Bestriding a good horse, I found it was no more than a day’s journey. But after life in a palace, how the farmhouse and fields seemed to have shrunk! Perhaps it was my imagination, but there seemed to be an air of poverty about the place. The haystacks looked smaller and the rain butt by the door, near which I had made my bid to serve Master Fermor, leaked from a broken stave.But the family welcome was as warm as the fire crackling on the hearth, and my Uncle Tobias, though his straw-coloured hair was beginning to grey, had always been kept fit by hard work. My cousins crowded round me, half over-awed by my good mount and my fine new clothes and covering their embarrassment with rough badinage. For, in spite of my new appointment, had I not always been the one to be teased? The clumsy dolt who could not plough a straight furrow? My aunt, recovering from my exuberant embrace, burst into tears at sight of all the good things I had brought them, and then, on hearing that our beloved Princess had sent them to her, seemed almost more inclined to keep them as objects of veneration than to allow her family to slake their ever-ready appetites. It was only when I was helping my cousins to put away the remnants of the feast for another day that it struck me how strangely bare the familiar old pantry looked. “Is the farm not paying as well as it used?” I asked anxiously, remembering how, during all my motherless youth, Frith farm had seemed the home of plenty.

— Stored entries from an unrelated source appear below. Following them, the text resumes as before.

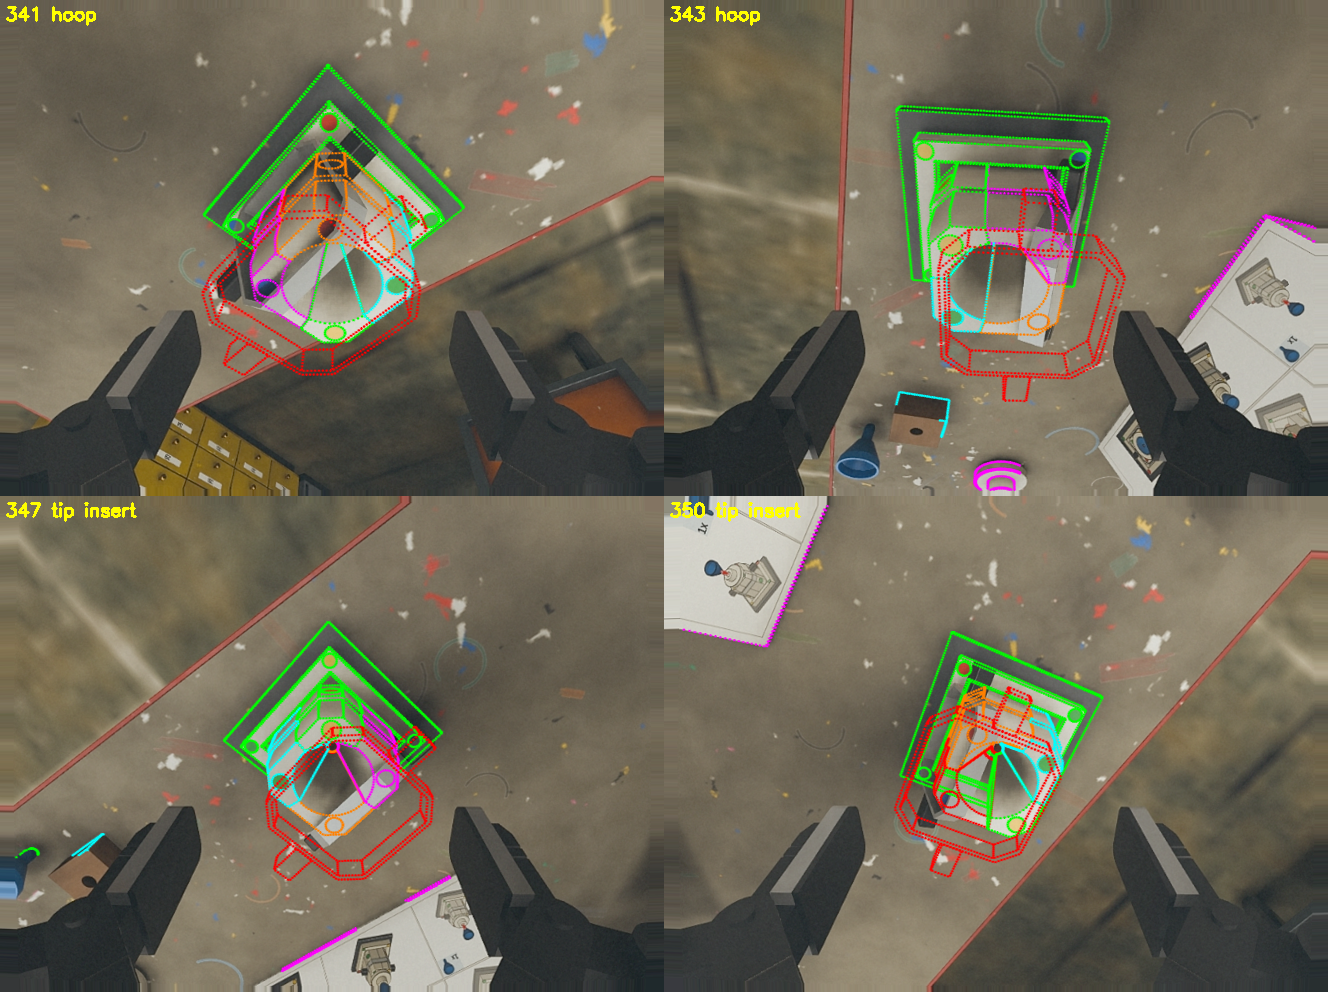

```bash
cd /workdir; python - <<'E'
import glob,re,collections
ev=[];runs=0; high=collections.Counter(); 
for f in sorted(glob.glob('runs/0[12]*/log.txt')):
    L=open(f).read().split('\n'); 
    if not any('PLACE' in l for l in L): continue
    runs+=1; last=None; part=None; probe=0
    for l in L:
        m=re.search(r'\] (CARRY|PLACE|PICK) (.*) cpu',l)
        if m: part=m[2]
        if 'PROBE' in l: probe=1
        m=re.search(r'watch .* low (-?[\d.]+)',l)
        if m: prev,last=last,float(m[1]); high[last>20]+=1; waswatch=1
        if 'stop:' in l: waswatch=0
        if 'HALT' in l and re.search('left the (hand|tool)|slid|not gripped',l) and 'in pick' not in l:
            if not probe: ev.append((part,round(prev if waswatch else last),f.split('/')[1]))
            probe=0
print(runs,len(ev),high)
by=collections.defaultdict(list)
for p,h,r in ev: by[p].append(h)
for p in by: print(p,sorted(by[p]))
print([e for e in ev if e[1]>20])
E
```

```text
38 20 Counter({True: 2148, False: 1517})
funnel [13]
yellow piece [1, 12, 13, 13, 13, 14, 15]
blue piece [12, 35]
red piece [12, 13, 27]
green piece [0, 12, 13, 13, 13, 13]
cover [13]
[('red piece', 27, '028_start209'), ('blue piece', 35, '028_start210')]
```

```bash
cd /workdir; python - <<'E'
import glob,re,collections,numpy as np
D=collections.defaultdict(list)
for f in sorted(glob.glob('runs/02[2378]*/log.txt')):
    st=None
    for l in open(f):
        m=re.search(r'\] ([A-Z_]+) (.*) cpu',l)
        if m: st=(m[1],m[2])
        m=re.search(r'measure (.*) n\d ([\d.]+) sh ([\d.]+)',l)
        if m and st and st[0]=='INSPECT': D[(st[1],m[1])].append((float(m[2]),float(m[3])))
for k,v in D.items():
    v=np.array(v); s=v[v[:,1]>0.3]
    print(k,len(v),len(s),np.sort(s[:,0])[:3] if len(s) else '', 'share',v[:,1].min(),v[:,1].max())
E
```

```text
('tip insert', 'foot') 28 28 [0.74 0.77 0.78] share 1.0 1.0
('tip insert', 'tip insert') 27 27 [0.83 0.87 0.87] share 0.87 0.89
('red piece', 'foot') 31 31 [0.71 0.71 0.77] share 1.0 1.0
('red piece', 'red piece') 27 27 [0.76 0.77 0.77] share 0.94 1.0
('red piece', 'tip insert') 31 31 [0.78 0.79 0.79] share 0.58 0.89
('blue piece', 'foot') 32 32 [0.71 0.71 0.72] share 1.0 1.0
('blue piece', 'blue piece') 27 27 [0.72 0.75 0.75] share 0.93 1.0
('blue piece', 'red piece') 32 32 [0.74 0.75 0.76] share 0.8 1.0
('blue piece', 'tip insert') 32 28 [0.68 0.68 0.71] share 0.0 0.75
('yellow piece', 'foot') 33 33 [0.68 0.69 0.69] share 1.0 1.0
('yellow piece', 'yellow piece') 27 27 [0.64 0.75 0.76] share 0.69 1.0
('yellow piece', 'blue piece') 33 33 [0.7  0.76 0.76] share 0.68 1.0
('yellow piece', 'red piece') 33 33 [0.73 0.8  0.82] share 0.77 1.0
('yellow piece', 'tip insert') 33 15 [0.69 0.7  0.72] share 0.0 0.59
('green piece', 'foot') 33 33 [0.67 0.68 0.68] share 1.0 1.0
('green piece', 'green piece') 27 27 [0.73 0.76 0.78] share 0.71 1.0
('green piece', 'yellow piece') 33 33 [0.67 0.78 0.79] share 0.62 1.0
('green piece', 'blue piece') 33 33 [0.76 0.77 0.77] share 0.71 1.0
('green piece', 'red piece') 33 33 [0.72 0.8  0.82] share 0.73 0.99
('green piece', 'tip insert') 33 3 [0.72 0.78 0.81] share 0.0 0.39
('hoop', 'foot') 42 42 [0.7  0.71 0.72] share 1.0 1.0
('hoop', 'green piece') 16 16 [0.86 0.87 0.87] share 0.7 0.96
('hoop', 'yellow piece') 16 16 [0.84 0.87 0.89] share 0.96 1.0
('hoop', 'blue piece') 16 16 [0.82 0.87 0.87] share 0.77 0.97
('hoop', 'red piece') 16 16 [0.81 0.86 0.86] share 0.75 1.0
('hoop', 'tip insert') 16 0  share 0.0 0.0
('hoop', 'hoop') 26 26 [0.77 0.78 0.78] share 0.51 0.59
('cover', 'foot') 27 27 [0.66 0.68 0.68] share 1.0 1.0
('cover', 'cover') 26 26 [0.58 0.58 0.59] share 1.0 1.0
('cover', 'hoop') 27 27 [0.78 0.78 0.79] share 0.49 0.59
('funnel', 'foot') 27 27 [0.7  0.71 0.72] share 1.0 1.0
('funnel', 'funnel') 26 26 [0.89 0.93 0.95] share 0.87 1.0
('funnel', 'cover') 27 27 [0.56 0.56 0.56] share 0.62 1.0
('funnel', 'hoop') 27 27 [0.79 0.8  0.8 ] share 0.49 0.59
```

“’Tis the weevil,” my eldest cousin Colin explained. “And with all that drought we’d a mighty poor harvest. But now we’re making up a better herd and I’ve hired myself out to Squire Tyrrell till the new heifers be paid for.”

I looked into his candid, patient eyes. “You must hate that,” I said.

“But ’twill tide us over. And then I hopes to get wed—one of them Tarleton girls up at Condover. The tall, honey-haired one. Only thing is, Will, Squire Tyrrell be such a sly brute.”

Around the fire that evening, when I had entertained them with some idea of my life at Greenwich, we talked of family affairs, and my uncle explained more fully how they had used more of their poor soil for growing cattle fodder and staked their savings on buying a bigger herd. “At least we have free grazing on the Frith Common,” he said. “And as you may remember, my beasts have always brought in more money than the crops.”

Next day I visited the old school cottage and spoke with my father’s successor, and the whole village turned out to welcome me and to gape with pride and curiosity at a Wenlock man who was now the King’s jester. “Is it true that you sit at meat with him?” they asked, crowding round me.